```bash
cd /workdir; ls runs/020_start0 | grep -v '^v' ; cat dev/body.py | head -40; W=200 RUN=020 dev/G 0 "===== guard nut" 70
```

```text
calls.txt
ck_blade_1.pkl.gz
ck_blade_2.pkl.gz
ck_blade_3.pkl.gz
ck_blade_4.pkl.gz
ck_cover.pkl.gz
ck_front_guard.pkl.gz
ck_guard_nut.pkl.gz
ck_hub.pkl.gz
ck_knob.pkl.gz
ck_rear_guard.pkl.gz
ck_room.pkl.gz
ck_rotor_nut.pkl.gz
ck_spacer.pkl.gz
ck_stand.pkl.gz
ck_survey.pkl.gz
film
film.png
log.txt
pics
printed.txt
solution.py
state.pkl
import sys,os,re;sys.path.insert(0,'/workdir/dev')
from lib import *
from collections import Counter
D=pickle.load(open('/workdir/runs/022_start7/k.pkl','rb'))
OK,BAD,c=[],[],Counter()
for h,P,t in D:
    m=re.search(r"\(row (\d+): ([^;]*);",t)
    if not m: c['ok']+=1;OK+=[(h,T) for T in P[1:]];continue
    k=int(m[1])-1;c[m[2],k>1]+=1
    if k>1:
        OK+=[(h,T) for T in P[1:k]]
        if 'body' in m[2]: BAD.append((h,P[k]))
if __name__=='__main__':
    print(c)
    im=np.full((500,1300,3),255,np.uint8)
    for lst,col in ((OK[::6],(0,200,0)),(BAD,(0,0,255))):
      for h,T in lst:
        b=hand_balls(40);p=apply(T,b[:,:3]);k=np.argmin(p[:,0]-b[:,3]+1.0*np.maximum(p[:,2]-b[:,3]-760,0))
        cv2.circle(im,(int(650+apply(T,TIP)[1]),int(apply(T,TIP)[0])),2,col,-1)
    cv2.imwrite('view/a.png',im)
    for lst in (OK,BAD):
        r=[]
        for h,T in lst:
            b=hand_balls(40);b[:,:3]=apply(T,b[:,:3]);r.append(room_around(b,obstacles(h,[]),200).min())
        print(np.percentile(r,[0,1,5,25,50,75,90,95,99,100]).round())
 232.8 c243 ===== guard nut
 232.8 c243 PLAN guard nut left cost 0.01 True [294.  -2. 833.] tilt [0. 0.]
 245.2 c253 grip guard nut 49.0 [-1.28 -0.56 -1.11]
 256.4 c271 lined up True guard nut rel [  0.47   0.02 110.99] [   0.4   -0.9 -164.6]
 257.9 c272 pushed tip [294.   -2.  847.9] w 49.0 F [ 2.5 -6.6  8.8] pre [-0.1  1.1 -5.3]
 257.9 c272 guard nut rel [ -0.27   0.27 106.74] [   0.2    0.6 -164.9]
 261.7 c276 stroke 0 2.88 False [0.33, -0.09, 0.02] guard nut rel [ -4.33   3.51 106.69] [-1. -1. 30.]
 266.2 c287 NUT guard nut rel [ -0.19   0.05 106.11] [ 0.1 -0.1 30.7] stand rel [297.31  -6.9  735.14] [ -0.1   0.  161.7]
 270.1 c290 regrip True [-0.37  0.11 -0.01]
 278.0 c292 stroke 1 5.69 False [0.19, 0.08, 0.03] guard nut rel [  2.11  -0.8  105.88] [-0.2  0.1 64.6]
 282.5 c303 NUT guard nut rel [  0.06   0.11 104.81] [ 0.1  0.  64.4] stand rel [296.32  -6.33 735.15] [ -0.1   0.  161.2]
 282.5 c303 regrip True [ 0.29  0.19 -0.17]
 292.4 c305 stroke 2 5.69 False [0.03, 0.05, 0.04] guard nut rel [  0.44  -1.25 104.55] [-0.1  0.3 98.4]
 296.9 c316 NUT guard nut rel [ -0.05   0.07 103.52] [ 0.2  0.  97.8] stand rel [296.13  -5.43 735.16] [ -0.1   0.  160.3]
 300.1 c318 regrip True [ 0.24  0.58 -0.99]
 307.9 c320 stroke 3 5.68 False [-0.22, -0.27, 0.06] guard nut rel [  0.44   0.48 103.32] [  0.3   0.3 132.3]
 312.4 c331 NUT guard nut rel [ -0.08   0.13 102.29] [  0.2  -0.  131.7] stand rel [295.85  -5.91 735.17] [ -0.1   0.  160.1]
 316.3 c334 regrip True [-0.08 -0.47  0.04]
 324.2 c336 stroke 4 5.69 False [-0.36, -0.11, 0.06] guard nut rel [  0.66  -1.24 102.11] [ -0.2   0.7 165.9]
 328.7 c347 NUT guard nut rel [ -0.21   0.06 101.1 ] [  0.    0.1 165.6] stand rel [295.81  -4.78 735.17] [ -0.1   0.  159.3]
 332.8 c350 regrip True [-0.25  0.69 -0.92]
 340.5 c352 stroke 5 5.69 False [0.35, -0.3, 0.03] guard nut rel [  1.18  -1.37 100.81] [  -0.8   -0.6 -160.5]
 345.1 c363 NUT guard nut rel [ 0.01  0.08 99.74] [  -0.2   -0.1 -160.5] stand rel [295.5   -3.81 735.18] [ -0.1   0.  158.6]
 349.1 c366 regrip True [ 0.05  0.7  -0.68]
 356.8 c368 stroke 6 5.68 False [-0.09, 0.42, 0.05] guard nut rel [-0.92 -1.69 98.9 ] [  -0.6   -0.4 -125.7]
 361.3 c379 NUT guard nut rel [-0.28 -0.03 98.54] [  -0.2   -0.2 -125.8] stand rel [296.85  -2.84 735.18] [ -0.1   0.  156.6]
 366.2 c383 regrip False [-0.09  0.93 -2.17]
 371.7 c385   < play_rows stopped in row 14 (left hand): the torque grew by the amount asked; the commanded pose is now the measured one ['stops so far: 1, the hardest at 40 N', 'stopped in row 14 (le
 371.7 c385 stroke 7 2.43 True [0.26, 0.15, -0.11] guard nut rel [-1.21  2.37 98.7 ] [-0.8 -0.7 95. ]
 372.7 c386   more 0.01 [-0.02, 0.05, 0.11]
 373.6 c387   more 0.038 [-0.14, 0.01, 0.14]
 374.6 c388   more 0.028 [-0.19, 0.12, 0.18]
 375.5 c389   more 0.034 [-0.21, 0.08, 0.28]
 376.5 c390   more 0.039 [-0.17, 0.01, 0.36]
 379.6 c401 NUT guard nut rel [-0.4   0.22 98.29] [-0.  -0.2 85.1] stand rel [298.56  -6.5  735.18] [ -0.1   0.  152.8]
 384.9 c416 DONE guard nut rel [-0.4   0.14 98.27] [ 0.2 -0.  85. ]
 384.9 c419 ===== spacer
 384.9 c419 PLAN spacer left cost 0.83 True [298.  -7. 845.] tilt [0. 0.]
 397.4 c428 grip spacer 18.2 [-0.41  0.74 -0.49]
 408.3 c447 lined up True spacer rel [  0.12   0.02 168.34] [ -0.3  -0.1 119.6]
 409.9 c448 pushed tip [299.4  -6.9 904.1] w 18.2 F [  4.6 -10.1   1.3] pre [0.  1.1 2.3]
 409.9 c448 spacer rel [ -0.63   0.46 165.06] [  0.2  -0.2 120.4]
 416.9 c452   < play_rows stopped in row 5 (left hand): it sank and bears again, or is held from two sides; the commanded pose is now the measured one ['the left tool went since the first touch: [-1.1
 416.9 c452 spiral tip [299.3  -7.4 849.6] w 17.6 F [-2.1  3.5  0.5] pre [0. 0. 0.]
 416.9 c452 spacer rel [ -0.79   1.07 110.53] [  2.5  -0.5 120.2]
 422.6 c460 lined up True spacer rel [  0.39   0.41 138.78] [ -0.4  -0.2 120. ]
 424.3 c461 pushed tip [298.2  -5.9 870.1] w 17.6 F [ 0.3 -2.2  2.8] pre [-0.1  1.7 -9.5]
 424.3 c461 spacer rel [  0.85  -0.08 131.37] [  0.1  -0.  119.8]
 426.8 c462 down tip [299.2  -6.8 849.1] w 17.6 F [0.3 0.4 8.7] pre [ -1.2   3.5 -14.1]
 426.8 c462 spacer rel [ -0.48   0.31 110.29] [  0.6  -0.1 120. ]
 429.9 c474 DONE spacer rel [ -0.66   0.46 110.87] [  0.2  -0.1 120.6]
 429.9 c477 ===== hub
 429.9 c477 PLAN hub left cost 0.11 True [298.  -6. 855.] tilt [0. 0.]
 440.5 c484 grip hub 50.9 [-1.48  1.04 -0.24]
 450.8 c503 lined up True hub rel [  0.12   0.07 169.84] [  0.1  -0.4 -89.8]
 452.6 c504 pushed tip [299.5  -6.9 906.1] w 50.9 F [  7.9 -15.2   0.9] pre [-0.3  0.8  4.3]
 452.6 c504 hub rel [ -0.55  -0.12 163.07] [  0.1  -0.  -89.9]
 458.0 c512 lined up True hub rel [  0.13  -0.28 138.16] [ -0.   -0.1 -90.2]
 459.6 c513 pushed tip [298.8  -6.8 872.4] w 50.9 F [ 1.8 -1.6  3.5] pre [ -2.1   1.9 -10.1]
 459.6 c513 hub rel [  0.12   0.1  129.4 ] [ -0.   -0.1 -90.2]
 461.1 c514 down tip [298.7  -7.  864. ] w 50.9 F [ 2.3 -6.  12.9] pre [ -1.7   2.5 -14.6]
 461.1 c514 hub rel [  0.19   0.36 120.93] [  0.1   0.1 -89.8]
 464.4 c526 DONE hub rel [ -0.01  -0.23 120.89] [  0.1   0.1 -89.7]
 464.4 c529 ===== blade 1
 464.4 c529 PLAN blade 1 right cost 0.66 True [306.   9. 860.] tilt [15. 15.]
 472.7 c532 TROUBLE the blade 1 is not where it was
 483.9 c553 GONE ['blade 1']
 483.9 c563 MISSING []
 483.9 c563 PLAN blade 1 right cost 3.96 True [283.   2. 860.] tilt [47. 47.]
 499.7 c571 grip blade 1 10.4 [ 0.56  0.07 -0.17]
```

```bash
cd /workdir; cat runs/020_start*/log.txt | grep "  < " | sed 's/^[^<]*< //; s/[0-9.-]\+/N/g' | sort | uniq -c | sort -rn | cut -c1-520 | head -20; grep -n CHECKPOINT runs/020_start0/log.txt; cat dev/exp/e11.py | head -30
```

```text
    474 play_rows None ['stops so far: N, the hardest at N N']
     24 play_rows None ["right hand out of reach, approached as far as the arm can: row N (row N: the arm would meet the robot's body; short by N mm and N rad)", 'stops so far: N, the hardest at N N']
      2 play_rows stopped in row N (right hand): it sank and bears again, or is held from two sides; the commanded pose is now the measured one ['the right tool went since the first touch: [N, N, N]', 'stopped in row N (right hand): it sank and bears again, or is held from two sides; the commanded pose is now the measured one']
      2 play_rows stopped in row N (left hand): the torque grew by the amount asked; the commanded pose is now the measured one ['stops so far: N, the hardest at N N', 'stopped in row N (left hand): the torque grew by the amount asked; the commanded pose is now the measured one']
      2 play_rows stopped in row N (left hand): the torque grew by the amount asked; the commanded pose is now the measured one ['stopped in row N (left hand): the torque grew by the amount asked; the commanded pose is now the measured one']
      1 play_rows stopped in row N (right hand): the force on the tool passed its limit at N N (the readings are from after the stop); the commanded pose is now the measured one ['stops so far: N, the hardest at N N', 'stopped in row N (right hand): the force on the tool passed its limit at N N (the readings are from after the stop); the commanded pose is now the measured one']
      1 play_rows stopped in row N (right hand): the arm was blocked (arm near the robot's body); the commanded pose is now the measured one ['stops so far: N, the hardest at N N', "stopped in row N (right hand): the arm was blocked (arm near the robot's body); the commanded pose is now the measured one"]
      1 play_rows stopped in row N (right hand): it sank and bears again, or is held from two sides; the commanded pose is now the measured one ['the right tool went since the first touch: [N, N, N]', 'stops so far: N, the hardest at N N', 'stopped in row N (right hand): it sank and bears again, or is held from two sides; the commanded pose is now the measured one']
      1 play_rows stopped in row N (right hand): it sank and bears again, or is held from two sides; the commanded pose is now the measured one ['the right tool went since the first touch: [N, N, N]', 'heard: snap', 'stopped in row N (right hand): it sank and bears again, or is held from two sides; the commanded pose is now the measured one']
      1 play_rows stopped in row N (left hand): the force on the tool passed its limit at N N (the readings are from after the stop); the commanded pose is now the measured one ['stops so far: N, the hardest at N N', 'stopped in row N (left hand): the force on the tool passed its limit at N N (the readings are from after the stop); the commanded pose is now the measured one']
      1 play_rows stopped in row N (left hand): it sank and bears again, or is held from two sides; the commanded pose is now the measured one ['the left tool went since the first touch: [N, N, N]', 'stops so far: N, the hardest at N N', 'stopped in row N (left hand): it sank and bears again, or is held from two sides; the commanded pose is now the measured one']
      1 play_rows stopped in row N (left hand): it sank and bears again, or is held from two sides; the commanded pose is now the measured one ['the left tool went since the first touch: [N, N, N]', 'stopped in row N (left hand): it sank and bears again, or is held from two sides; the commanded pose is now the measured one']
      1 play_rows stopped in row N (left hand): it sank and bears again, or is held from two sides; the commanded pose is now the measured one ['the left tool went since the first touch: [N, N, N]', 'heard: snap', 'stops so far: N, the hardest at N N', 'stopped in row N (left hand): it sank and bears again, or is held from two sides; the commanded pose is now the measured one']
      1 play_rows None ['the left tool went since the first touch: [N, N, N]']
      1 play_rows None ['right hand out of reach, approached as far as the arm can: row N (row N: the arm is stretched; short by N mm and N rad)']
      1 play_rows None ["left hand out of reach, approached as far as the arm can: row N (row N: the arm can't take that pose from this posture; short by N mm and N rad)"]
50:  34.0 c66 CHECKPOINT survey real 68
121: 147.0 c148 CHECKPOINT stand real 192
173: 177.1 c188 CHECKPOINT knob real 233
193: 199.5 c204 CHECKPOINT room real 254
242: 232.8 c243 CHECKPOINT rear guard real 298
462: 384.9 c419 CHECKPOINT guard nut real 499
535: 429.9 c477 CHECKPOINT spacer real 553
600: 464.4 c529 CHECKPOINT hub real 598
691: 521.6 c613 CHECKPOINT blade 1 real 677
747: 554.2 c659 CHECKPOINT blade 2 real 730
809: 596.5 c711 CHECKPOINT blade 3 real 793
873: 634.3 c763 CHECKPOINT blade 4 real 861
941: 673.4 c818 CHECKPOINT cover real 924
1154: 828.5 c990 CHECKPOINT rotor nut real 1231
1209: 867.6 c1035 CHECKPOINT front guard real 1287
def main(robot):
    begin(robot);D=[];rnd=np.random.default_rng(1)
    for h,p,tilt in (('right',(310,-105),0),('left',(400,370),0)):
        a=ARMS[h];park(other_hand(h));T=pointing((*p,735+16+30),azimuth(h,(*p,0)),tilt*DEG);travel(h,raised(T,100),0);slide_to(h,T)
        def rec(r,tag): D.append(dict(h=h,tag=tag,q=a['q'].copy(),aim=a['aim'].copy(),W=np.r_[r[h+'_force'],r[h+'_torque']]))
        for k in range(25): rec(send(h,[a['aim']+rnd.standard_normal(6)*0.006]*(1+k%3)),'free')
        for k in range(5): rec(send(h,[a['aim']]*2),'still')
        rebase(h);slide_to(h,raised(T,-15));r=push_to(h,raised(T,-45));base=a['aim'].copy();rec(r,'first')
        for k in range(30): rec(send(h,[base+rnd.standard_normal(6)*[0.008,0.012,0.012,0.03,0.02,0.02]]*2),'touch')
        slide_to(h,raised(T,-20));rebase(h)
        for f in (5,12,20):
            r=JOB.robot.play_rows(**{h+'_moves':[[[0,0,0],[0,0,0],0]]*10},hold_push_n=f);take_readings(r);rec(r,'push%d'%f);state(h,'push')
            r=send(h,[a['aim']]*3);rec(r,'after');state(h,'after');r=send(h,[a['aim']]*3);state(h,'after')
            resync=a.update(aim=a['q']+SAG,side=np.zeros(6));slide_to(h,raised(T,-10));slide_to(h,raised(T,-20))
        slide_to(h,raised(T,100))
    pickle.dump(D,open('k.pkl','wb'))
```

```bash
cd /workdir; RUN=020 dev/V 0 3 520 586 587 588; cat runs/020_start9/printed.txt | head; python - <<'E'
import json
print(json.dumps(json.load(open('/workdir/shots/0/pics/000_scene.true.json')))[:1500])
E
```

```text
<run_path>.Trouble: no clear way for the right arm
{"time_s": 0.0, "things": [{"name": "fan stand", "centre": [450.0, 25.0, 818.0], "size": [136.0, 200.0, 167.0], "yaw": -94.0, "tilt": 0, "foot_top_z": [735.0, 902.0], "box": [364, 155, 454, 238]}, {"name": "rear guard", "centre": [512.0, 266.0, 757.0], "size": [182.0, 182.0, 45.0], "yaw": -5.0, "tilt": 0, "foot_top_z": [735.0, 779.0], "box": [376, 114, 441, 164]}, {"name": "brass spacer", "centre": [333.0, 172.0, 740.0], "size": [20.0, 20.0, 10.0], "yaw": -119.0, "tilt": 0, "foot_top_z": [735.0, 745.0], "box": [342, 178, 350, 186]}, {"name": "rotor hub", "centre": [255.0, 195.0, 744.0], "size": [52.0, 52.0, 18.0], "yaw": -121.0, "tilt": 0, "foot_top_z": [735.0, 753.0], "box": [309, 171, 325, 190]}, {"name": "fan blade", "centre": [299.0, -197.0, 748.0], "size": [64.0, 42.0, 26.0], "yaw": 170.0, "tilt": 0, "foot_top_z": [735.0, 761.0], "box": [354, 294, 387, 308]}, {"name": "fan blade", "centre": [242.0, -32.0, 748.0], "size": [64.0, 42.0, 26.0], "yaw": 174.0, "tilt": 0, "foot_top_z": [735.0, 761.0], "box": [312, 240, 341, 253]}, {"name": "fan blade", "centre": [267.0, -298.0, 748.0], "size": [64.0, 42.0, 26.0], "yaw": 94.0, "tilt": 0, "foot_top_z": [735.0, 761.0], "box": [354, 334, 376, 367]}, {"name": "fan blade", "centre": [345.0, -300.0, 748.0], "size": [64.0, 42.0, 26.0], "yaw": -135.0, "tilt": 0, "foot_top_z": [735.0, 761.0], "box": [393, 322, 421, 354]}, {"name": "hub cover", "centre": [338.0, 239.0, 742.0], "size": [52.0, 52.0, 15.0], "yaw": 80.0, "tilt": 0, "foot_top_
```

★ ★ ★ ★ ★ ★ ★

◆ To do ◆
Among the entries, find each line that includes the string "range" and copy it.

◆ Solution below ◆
        for k in range(25): rec(send(h,[a['aim']+rnd.standard_normal(6)*0.006]*(1+k%3)),'free')
        for k in range(5): rec(send(h,[a['aim']]*2),'still')
        for k in range(30): rec(send(h,[base+rnd.standard_normal(6)*[0.008,0.012,0.012,0.03,0.02,0.02]]*2),'touch')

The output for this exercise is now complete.